戦争からの緊急避難というならミャンマー・レバノンなどの方が長く続いているので、明らかな二重基準<ダブルスタンダード>であり、白人優遇だとそしられるのも当然である。
いくらロシアの侵攻抗議への国際的連帯だとしても、同時になぜ従来の<難民認定審査>と同じく『第三国定住』条件も見直そうとしないのか? ここである、政府の意図的怠慢と無作為は。
来日6ヶ月以内に就学・就職を前提とする『第三国定住』受入れ条件、これまた語学才能に恵まれた人でないとクリアー不可能。皆さん、自分が外国へ突然体ひとつで逃げる状況を想像して下さい。

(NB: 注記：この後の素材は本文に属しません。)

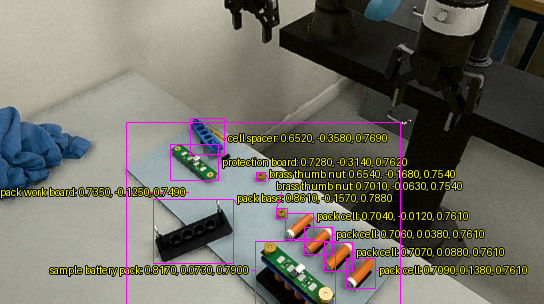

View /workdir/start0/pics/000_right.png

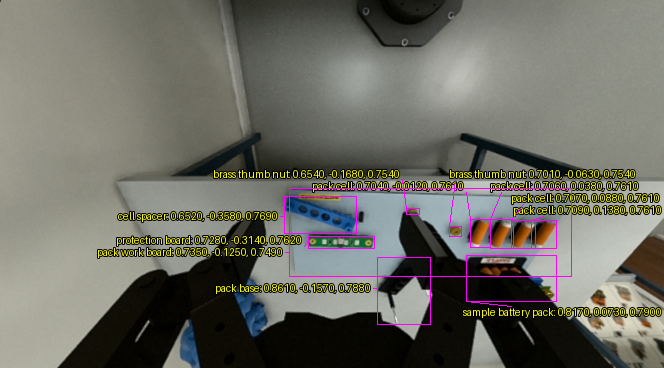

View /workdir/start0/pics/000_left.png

富裕中国人や韓国人・台湾人・香港人が日本にいきなりビジネスで、または逃げてきて住んでも何とかなるのは、人脈ネットだけでなく、漢字使用の便による語意理解の壁が低いからに他ならない。
「第三国定住」方式で外国人を受け入れる諸国はどのような言語サポートをしているのか? インドアーリア系言語族の地域から欧州へ行く人は、日本へ行くよりも言語習得の障壁は低い。
日本語は世界各地の言語のうちでも習得困難度でトップを争う孤立言語だから6ヶ月は絶望的に厳しいだろう。<モンゴル語・朝鮮語>話者のみ、日本語習得の障害が殆どないと言われている。
端的な例;・・大相撲になぜあれほど多くのモンゴル出身者が来て成功できるのか? そこには言語の壁が極端に低いというアドヴァンテージがあるからだ。
しかも外国語の習得には年齢のハンディキャップもある。 こういった状況を真摯に考えるなら、批判の多い<難民認定審査>と同じく『第三国定住』も受け入れ枠拡大+条件緩和+言語サポートを
改善せねば、労働力だけでなく、日本は魅力ない国の烙印が定着し、優秀な人もそうでない人も来なくなる。これ即ち、国際的地位と国力低下そのものだと国民は気づき、政府を動かさねばならない。